アカサカベースが選ぶ、秘蔵の名盤 第13話
沢田研二「Julie ジュリー」
このアルバムは、沢田研二がザ・タイガースに在籍中の1969年12月に発売された、初のソロアルバムである。タイガースを一足先に脱退してアルバムを制作していた、加橋かつみに対抗するかたちで制作されたというだけあって、アルバム内の全曲を作詞 安井かずみ、作曲 村井邦彦、編曲 東海林修という一流作家が手掛けている。大半がバラードという構成も異色だが、とにかく同じ作家陣による佳曲がずらりと並び、アルバム一枚がトータルなコンセプトで編まれているのが素晴らしい。
カバーデザインは、白とグレーにグラデーションされた紙ジャケに、透明フィルムに印刷されたジュリーの顔が重なるという非常に凝ったつくりだ。裏面には、安井かずみと村井邦彦が洋館に佇んだ写真(壁には東海林修のポートレート)の中央椅子に、やはり半透明のジュリーが重ね合わさるという仕組み。このアルバムにかけた渡辺プロや制作陣のただならぬ思いが伝わってくる仕様となっている。
しかも、特大のサイケデリックなデザインのポスターが付属しており、その裏面には夢の島でコートを着たジュリーが佇む写真の右側に歌詞が印刷されているという凝ったものだ。
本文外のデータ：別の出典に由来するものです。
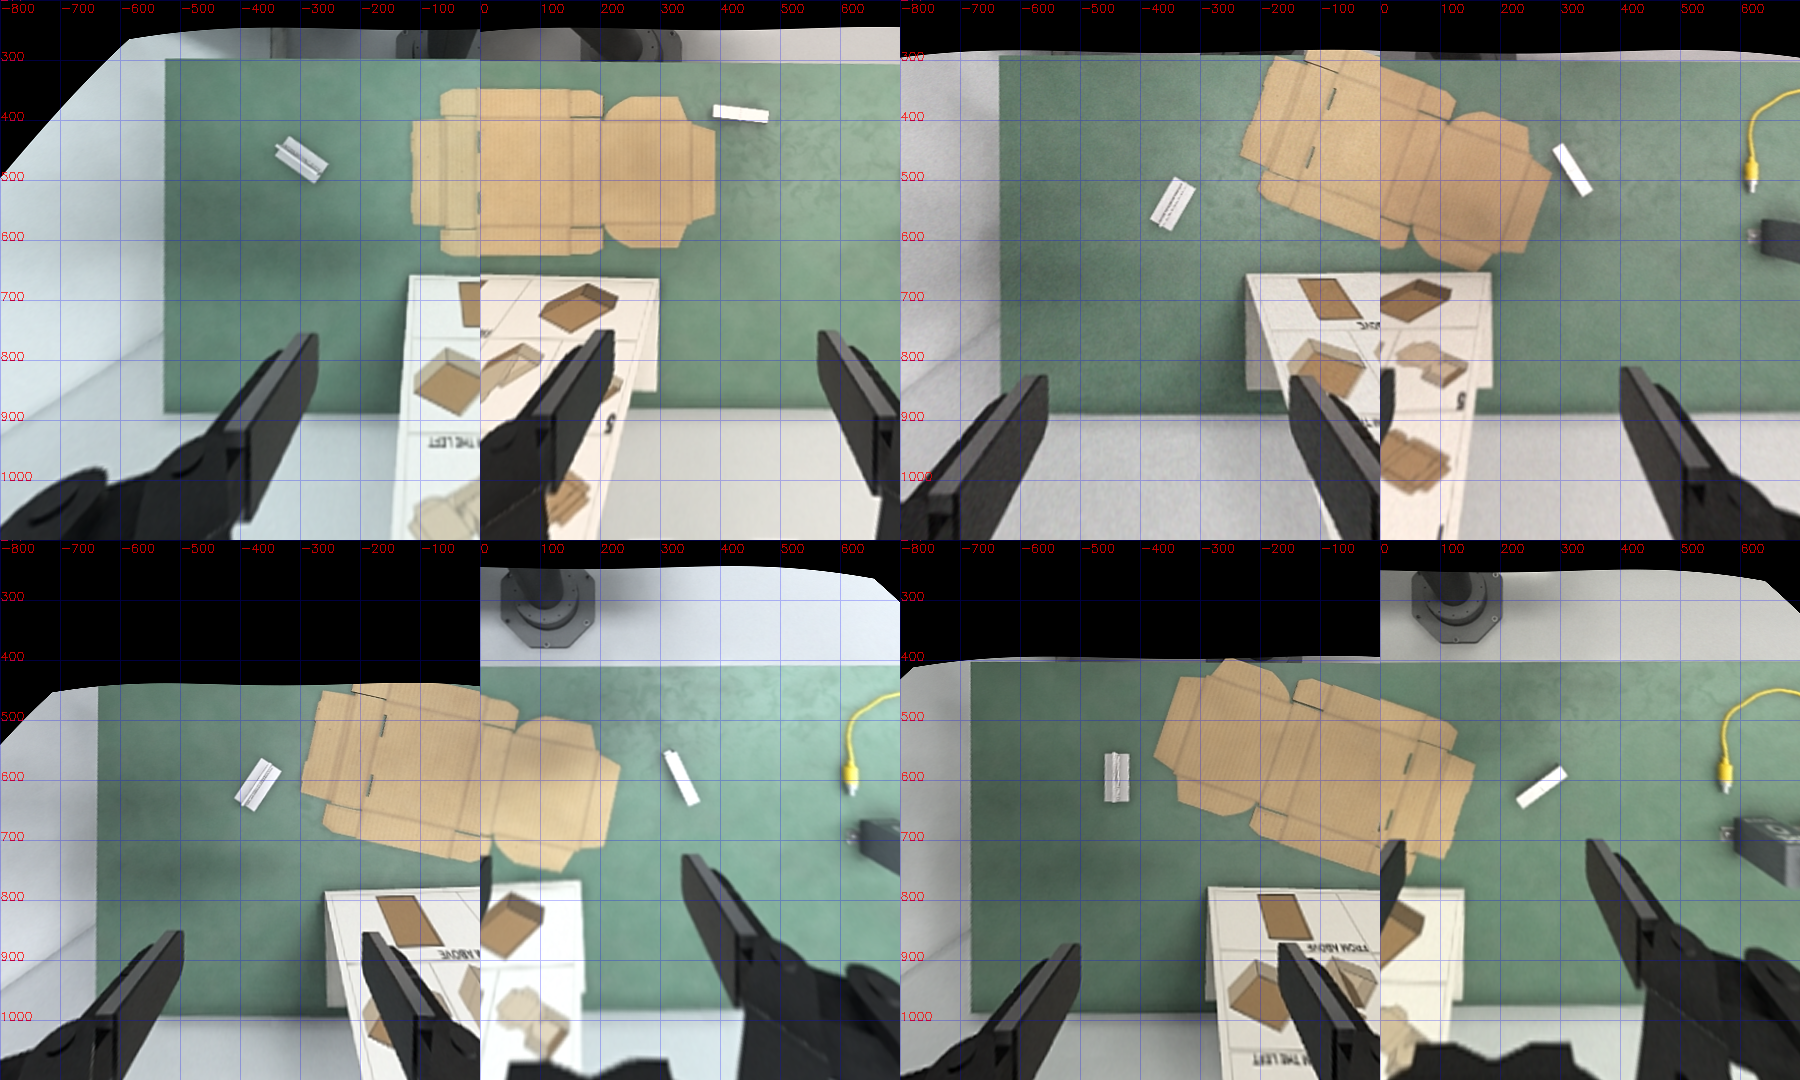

安井かずみと村井邦彦の共同作業は息の合ったもので、手抜きは一切感じられない。また、この時代ならではのフルオーケストラによる編曲が実に秀逸で、タイガースのようなバンドサウンドとは次元の異なる奥行きのある音世界を構築して沢田の歌を支えている。
1曲目の「君を許す」は、同年にタイガースの曲としてもシングルカットされた曲。歌手、沢田研二としての力量が試されたともいえる曲で、布施明ばりの熱唱がフューチャーされる。
4曲目の「愛のプレリュード」は、バラード調ではじまって途中から転調するミュージカル調の作品。バックを奏でるストリングスが流麗な雰囲気を醸し出す。
6曲目「バラを捨てて」は、ストリングスのピチカートからはじまる小粋な曲。この曲でも流麗なストリングスがヴォーカルを支えるように美しく調和のとれた響きを奏でる。
9曲目の「ひとりぼっちのバラード」は、村井邦彦らしい希望の感じられる明るいメロディーが爽やかな印象を与えるスローバラード。
11曲目「マイ・ラブ」は、コンセプトアルバムの終わりへと導くサブエンディング的な作品。そして、エンディング曲となる12曲目の「愛の世界のために」では、〜世界をもう一度 光と希望に満たしてくれた 君こそ命 何にもかえがたい〜という歌いだして綴られる、慈愛に満ちた愛への讃歌で締めくくられる。
アルバムを聴き終えた印象は、沢田の甘い声の印象もさることながら、愛に関する一連のストーリーが流麗なストリングスと共に綴られていく、一種の歌劇を体験した気にさせられたということ。それにしても、ファーストアルバムからいきなりこれだけの作品を録音するというのは、本人にとってもかなりのチャレンジだったに違いない。
1作目にして完成されたクオリティーを感じさせるこのアルバムは、GS人気が衰退していくなかで新基軸を打ち出すと同時に商業的にも成功を収め、発売後の1ヶ月で10万枚を超すヒットとなった。沢田研二のソロアルバムというより、安井かずみ、村井邦彦、東海林修という稀代の作家3人とのコラボレーション作品という意味合いが強い。1960年代の最後を飾ったジャパニーズポップスの傑作といっていいだろう。